Heavy-duty truck orders plummeted 64 percent during the first quarter from a record sales pace achieved in the same period a year earlier.
The big issue driving orders lower is the backlog of reservations from 2018 and the inability of manufacturers to match the pace, said Tim DeNoyer, an analyst at ACT Research.
“It’s hard to put water in a full glass,” he said.
The manufacturers have cranked up production by working overtime, but they haven’t added new shifts, and no new factories are about to come online.
An order placed this month likely will not be delivered until early 2020 because the production backlog has reached about 257,000 trucks, DeNoyer said.
That backlog stood at 208,000 trucks at the end of the first quarter of 2018.
Truck makers logged 489,000 orders last year, an industry record. Cancellations were just over 1 percent through February, slightly below the industry average of 1.5 to 2 percent.

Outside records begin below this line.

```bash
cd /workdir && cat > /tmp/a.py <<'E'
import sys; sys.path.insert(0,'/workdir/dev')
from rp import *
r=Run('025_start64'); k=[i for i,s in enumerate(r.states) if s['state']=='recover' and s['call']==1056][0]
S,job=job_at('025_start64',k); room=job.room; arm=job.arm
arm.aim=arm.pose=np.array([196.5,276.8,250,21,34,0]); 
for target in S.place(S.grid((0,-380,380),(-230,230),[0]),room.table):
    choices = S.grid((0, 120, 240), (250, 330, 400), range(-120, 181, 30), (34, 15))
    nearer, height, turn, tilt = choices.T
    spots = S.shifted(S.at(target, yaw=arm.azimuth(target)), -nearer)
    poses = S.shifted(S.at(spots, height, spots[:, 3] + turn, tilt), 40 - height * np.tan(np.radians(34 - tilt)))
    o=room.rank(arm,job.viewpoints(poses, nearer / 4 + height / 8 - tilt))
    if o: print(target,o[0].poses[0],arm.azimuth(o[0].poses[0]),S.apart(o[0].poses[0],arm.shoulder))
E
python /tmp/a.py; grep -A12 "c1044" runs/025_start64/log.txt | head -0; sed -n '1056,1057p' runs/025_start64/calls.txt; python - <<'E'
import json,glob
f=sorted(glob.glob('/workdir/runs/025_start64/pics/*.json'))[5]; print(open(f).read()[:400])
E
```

“The pull forward of orders last year means there are few choice build slots left, and thus orders have been weak the last three months,” said Don Ake, vice president of commercial vehicles at FTR Transportation Intelligence. “You won’t see a year-over-year order increase until October at the earliest.”
But orders should rebound later this year after truck makers whittle the current backlog, analysts said. Motor carrier profits are strong, and they will keep buying new trucks, DeNoyer said.
SLOWING ECONOMIC GROWTH
While the U.S. economy is healthy, the rate of growth is slowing. The positive impact of business tax cuts last year was offset by the threat of higher tariffs on Chinese imports. That led to a shipping bubble of Asian products in the third and fourth quarters of 2018. Much of that inventory is still in West Coast warehouses waiting to be moved by rail or truck, DeNoyer said.
Freight capacity was so tight last year that several major haulers, including Schneider National Inc., stopped accepting shipments in the second and third quarters. They had no trucks available. The imbalance of supply and demand led to a spike in the spot market, where prices rose 30 percent higher year over year for several months. They have eased now.
FALLING FREIGHT RATES
Spot freight rates began falling in late 2018 and continued to decline through the first quarter, according to DAT Solutions, which tracks load prices.
Shippers typically sign contracts in the second quarter that set how much they will pay per load for the next year. Spot rates paid for hiring a truck on the day of shipment fell 14 percent in the first quarter compared with the same period last year. Those rates are a strong clue to what will happen with contract rates.
Record low temperatures in January and flooding in the Midwest in March also negatively affected freight rates. More trucks were available than loads to ship.
Housing starts fell in February by the most in eight months, according to the U.S. Department of Commerce. That likely affected the number of flatbed loads delivering home-construction materials.
Twenty percent of fleets responding to a recent Piper Jaffray & Co. survey said they plan to add trucks, while 12 percent said they plan to reduce fleet sizes.
“Murmurs of a recession haven’t translated into a lower appetite for fleet expansion,” said Alexander Potter, senior research analyst.
With freight demand growing only about 1 percent, it would be unwise to rule out a pullback, ACT Research said.
“We don’t think a recession is a base case, but we would have our head in the sand not to make it a consideration,” DeNoyer said.